Настя помогла ей повесить пальто на вешалку.
— А мы с Олей моем полы по очереди, — объяснила она. — Вот пока мама не пришла с работы, я и хочу управиться. Ольга к подруге ушла, бабушка — в магазин. Ну я и тороплюсь. Ты подожди, пожалуйста, а я тут живо подотру.
И так домовито и весело получилось у Насти это «подотру», что Кате тоже захотелось помыть пол.
Но Настя сказала:
— Что ты, что ты! Разве можно? Ты же в форме.
Сама Настя была в стареньком ситцевом халатике. Халатик был вылинявший, но чистый и разглаженный.

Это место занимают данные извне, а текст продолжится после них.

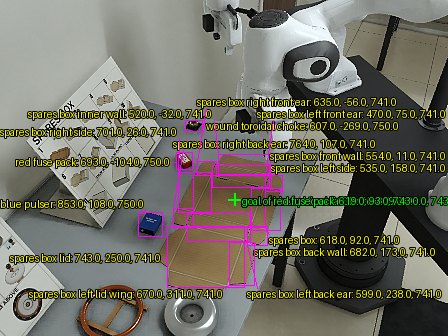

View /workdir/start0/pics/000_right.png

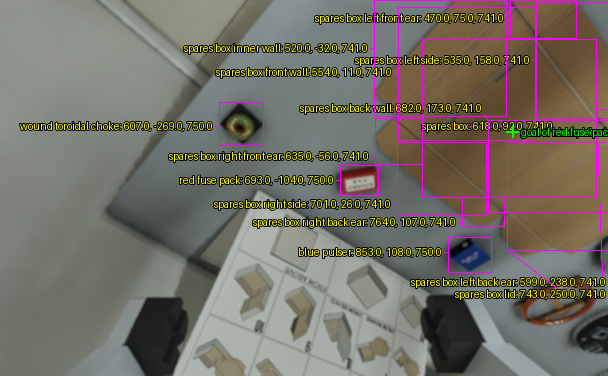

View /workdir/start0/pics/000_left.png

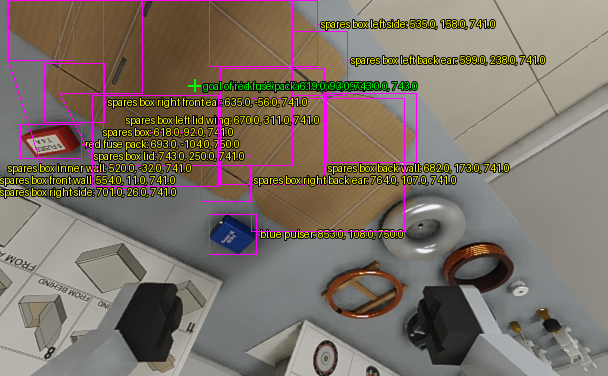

— Это моя спецовка, — сказала Настя, подкручивая потуже засученные рукава. — Я всегда надеваю ее, когда работаю.
Катя с удивлением и даже с некоторой завистью смотрела на Настину спецовку. Настенька заметила ее взгляд и, достав из широкого кармана сложенную косынку, встряхнула ее и ловко повязала голову. И Катя опять позавидовала Насте, что у нее есть и спецовка и косынка, как у настоящей работницы.